John Knowles -- A Separate Peace -- reads people's emotions. cannot do anything useful with the info he gets from this.
Charles Dickens -- Great Expectations -- midas-esque, turns what he touches into gold. (I think it would be cool if he could also turn things into liquid gold, which can harden to trap a target. however iirc gold is not very strong so... but also it's magic so anything can happen)
Miguel de Cervantes -- Don Quixote -- tells one lie a day that one listener (intended target) will believe. It wears off the following day. Third parties are not predisposed to believe the lie.
Edith Wharton -- The Age of Innocence -- temporarily removes all ill-intent from a target. ALL includes both intent towards her and towards anyone else.
Ray Bradbury -- Fahrenheit 451 -- literally just fire. classic elemental fire ability.
Willa Cather -- My Antonia -- one way telepathy: can talk directly into people's minds but cannot receive mental messages back. this is entirely because I hated this book so much that I wished it could just be zapped into my brain so I wouldn't have to torture myself by reading it.

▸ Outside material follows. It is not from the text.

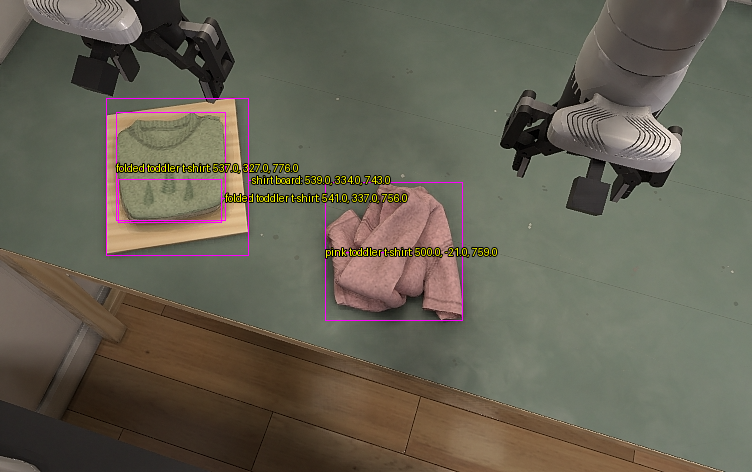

George Bernard Shaw -- Pygmalion -- medusa-esque, turns people to stone through eye contact
Homer -- The Odyssey -- basically geoguesser. teleports people into a random location anywhere in the world. cannot choose where he's sending them. (all I'm imagining is him trying to use it in a fight and the person teleports like 2 inches to the left. then punches him.)
Sophocles -- Oedipus Rex -- gives people random personalized prophecies. never makes sense until after it's fulfilled.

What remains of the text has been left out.